Вся великая музыка, по мысли Лосева, трагична, подвластна ликам жизненной смерти. Обращение автора к предельным проявлениям музыкального исповедания творческой веры у Бетховена, Вагнера, Скрябина не случайно. Музыка любого выдающегося композитора не может не нести в себе исповедального смысла. Зрелость мышления художника зависит от способности анализировать художественную задачу в том числе и на уровне ее переживания, даруемого исповедью и молитвой. Композитор, чутко реагируя на объективную конфликтность бытия, осознает и переносит меру собственного осознания трагедийности в ткань художественного произведения, что в свою очередь выражает степень постижения гармонии мира.
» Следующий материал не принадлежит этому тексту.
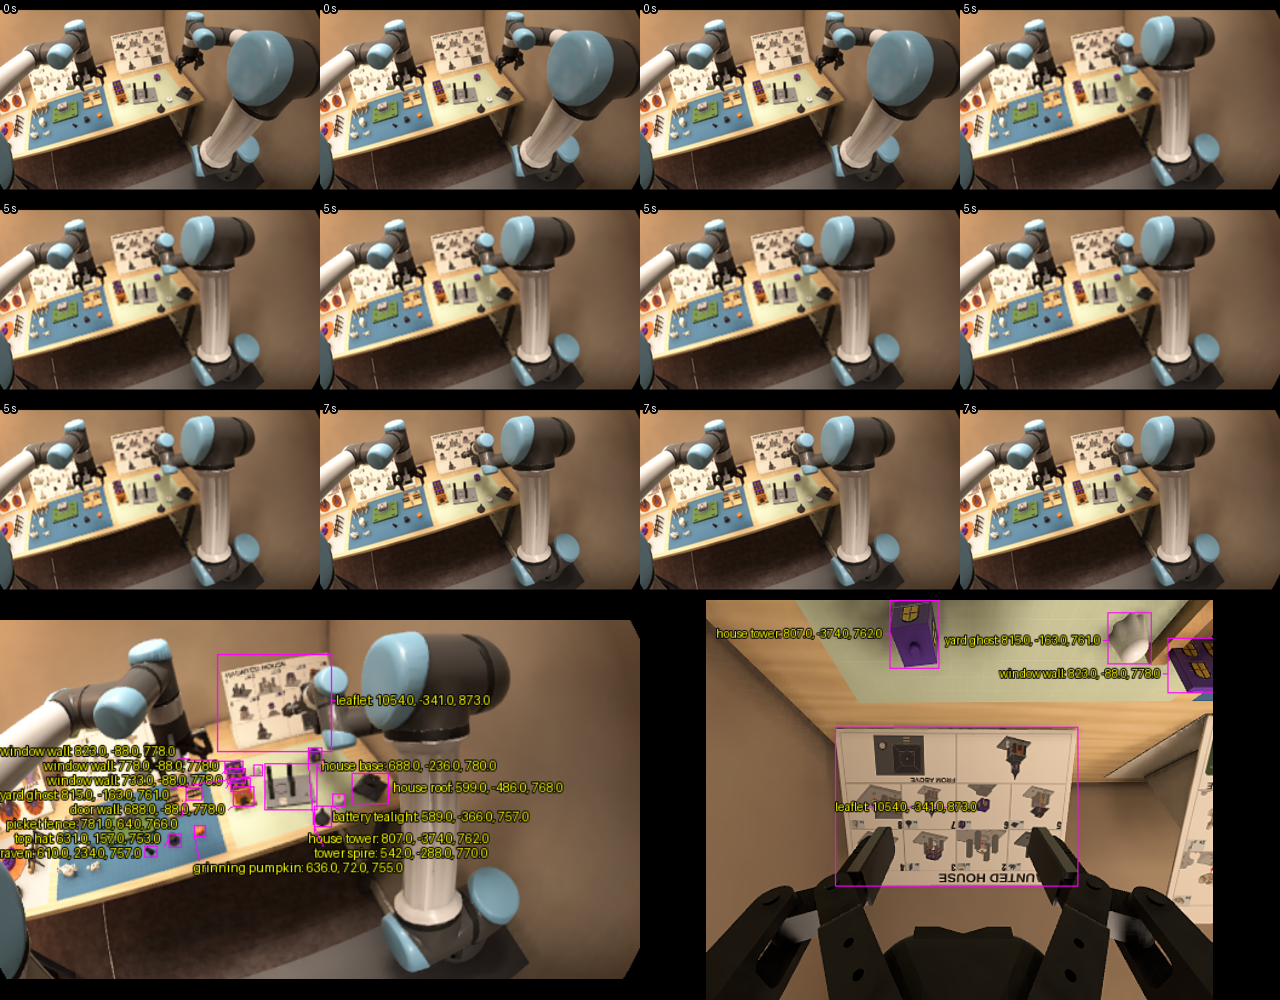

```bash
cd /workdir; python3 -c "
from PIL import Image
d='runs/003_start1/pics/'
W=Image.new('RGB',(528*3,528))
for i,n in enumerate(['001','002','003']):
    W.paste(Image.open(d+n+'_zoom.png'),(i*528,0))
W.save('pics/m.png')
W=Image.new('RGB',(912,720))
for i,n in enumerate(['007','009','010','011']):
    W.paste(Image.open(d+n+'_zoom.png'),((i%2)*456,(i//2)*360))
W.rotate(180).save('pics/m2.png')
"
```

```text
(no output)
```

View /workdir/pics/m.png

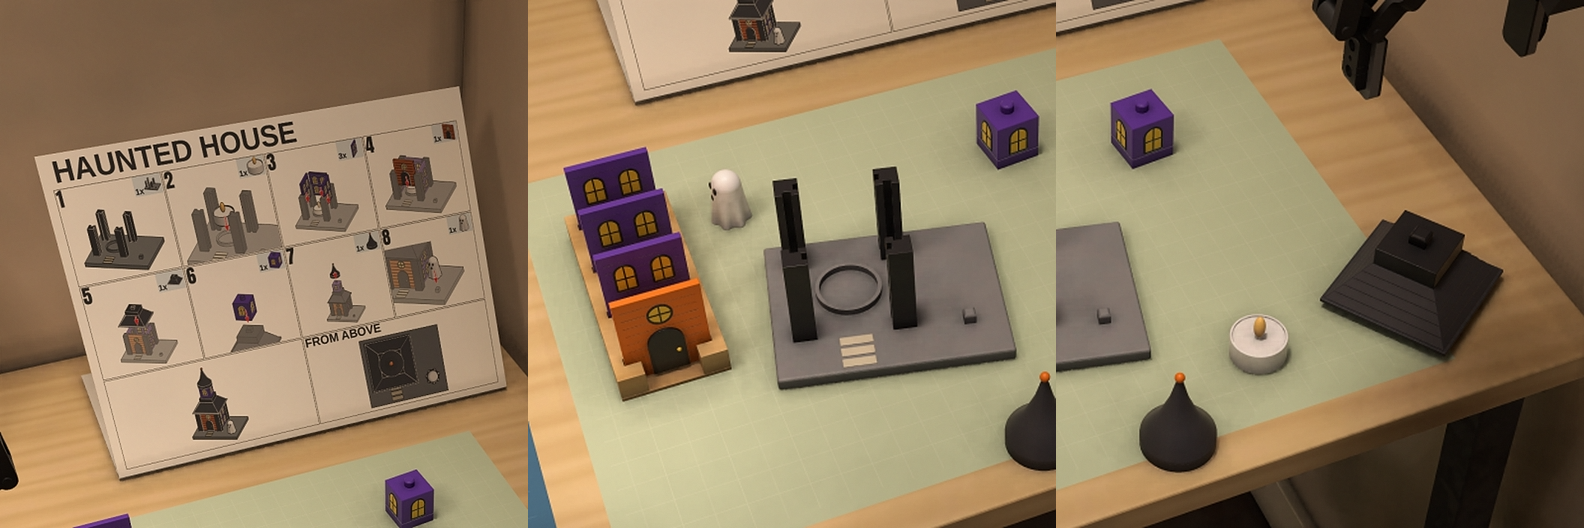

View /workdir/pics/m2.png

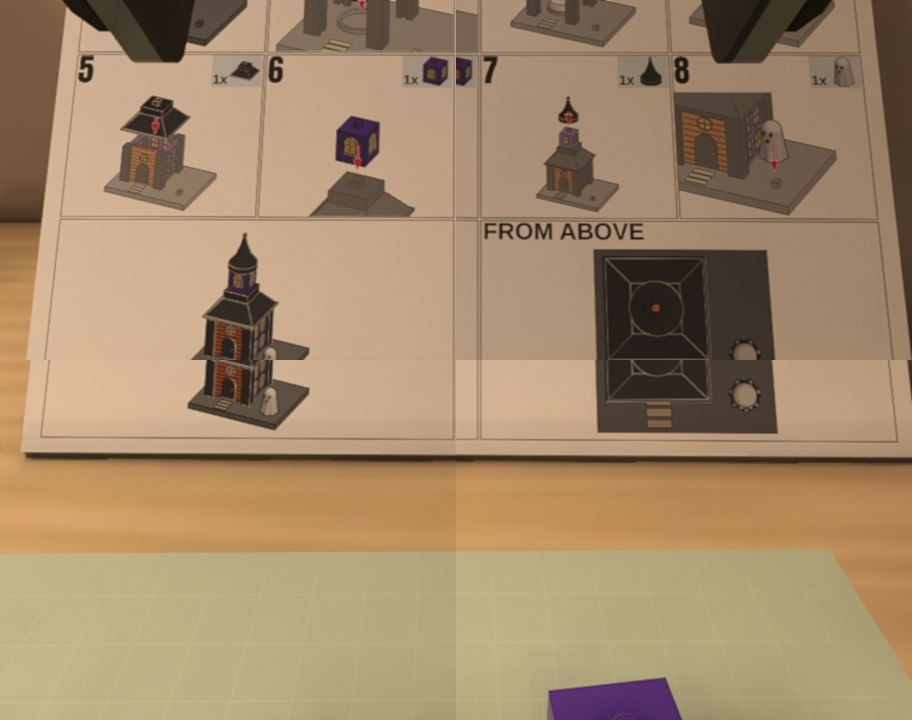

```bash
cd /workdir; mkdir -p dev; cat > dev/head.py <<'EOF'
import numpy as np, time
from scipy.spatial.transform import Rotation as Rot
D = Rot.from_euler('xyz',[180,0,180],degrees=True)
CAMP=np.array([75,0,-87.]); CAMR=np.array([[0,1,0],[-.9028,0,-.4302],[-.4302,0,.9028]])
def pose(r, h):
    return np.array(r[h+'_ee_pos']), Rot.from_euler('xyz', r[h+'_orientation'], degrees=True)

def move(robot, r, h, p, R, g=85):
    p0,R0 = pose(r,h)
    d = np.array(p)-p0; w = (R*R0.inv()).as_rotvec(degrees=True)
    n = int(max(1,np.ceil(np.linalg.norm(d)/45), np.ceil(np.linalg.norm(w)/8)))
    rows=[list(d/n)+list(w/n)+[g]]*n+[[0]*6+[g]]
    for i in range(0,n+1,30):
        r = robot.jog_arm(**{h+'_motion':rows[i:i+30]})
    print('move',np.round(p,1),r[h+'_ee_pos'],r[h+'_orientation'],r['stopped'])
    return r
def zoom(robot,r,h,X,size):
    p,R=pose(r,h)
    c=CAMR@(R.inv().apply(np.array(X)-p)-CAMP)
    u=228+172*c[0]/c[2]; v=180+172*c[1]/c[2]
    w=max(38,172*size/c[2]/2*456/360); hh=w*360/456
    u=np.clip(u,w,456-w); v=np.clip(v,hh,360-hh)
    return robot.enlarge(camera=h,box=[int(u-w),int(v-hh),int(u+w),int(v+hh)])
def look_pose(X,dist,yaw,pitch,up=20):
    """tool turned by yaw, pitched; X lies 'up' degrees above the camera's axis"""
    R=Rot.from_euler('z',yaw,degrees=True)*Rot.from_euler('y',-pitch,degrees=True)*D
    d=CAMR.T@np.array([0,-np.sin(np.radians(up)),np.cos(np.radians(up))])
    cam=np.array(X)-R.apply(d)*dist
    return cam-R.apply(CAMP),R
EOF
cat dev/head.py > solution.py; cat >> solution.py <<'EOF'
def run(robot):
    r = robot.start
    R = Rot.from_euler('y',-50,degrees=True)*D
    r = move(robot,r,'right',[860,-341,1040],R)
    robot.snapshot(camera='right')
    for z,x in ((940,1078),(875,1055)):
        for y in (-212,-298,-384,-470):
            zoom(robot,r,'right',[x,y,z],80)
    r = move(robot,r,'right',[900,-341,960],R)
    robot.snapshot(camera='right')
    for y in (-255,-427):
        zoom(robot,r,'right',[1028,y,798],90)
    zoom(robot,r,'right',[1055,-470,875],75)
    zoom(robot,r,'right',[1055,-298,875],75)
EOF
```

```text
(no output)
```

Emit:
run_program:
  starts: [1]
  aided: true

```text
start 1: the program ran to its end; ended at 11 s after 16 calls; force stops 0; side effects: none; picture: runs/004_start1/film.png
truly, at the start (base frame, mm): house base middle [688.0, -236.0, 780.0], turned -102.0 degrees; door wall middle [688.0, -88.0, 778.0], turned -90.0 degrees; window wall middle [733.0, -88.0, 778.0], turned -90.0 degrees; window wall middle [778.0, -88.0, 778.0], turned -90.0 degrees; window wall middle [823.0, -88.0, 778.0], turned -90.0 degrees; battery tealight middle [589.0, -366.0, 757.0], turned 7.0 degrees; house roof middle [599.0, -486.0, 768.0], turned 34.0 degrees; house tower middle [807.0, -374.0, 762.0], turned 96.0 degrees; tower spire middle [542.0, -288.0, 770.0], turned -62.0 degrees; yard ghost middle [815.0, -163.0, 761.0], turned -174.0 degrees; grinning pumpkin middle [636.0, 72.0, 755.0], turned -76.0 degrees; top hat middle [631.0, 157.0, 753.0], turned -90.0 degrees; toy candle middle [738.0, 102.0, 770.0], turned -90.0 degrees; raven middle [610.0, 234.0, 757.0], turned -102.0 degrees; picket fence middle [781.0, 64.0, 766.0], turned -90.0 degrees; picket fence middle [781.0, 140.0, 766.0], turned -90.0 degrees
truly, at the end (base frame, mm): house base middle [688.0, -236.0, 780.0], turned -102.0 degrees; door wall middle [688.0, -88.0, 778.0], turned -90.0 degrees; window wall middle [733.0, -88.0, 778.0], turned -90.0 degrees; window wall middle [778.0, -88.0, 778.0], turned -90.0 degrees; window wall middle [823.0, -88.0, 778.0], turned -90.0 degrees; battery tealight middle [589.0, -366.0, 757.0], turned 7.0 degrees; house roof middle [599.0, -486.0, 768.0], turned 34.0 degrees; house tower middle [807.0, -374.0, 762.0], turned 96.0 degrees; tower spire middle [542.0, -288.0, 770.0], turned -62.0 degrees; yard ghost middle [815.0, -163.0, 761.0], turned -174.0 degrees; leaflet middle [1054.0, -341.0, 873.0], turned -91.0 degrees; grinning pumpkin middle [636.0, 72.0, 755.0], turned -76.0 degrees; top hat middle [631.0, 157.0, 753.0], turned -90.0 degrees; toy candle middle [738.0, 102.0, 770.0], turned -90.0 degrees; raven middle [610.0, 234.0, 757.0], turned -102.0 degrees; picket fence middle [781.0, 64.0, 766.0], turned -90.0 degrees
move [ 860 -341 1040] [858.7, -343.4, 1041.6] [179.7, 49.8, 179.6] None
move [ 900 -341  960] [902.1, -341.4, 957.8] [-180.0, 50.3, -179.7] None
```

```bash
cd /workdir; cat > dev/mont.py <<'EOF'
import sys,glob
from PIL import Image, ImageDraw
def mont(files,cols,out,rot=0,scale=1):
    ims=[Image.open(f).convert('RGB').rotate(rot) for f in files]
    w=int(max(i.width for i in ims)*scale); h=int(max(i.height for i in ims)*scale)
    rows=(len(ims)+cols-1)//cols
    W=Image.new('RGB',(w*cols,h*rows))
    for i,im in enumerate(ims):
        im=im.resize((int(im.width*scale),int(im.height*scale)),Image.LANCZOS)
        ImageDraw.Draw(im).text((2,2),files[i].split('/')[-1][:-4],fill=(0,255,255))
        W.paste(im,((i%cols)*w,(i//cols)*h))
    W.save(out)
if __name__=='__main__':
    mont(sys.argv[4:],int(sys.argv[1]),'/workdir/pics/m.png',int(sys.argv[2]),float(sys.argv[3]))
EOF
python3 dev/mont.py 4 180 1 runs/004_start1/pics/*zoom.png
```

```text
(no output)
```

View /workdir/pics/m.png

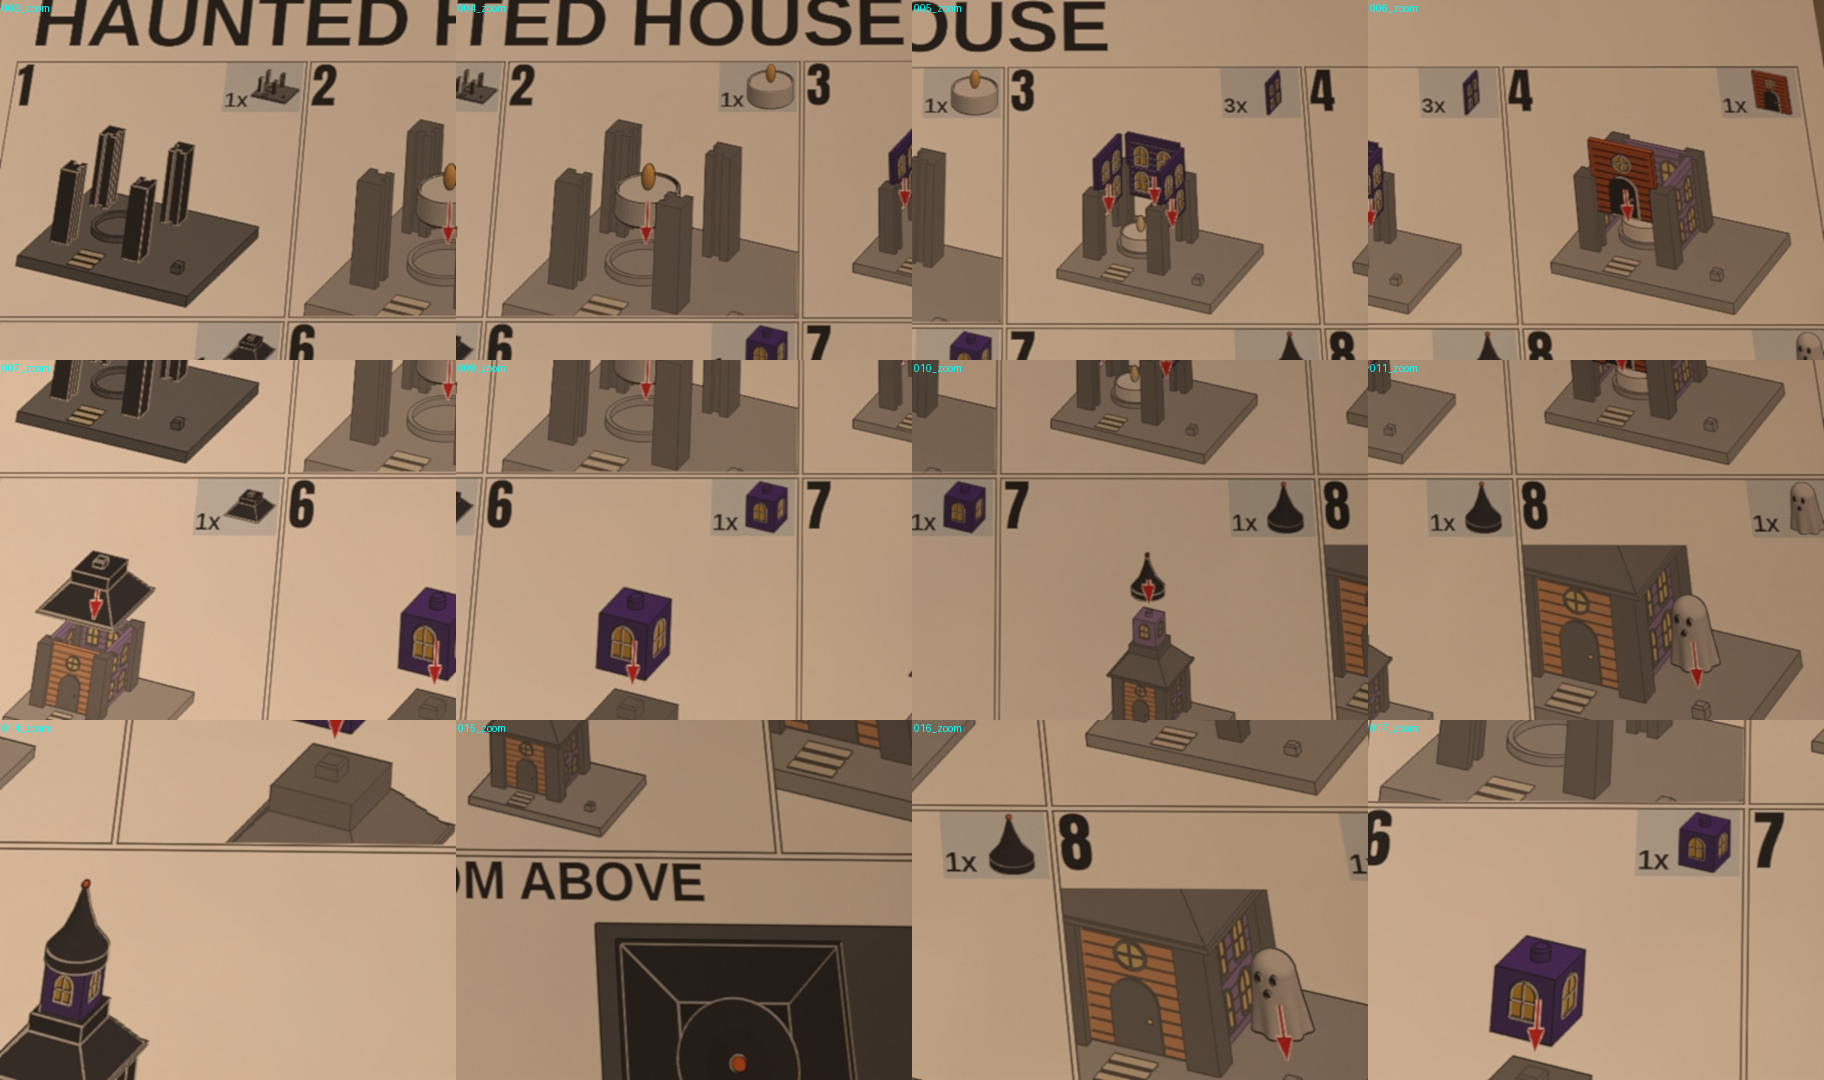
Как писал И.Ф. Стравинский, "феномен музыки дан нам единственно для того, чтобы внести порядок во все существующее, включая сюда прежде всего отношения между человеком и временем"[48].
В русской музыке тема смерти практически всегда пропущена сквозь призму покаяния, а тема любви формируется в христианской, нравственной ауре. “Музыка смерти” на русской почве предстает одним из важнейших проявлений общей духовной ситуации христианского самосознания, наполненного исповедью-любовью и устремленного к исповеди-смерти.
В западноевропейской традиции XVIII-XX вв. большое значение имеет жанр реквиема - один из самых значительных “модусов” исповедального слова в музыке. Помимо знаменитого “Реквиема”, В.А.Моцарта можно назвать одноименные произведения А.Керубини, В.Манфредини, Д.Чимарозы, Дж. Сарти, Р. Шумана, Дж. Верди, Г. Берлиоза, Б. Бриттена, К. Орфа, А. Уэббера[49]. В отечественной музыке расцвет жанра реквиема приходится на ХХ век[50]. Этот факт чрезвычайно важен, поскольку единение исповеди и смерти происходит в русской философско-музыкальной мистерии не протяжении всего XX в. Последние мощные “отблески” этого явления, совсем не вторичные по своему содержанию, приходятся уже на вторую половину века, когда в единую линию сливаются исповедальное слово ахматовского “Реквиема”, религиозная музыка А.Шнитке и Э.Артемьева.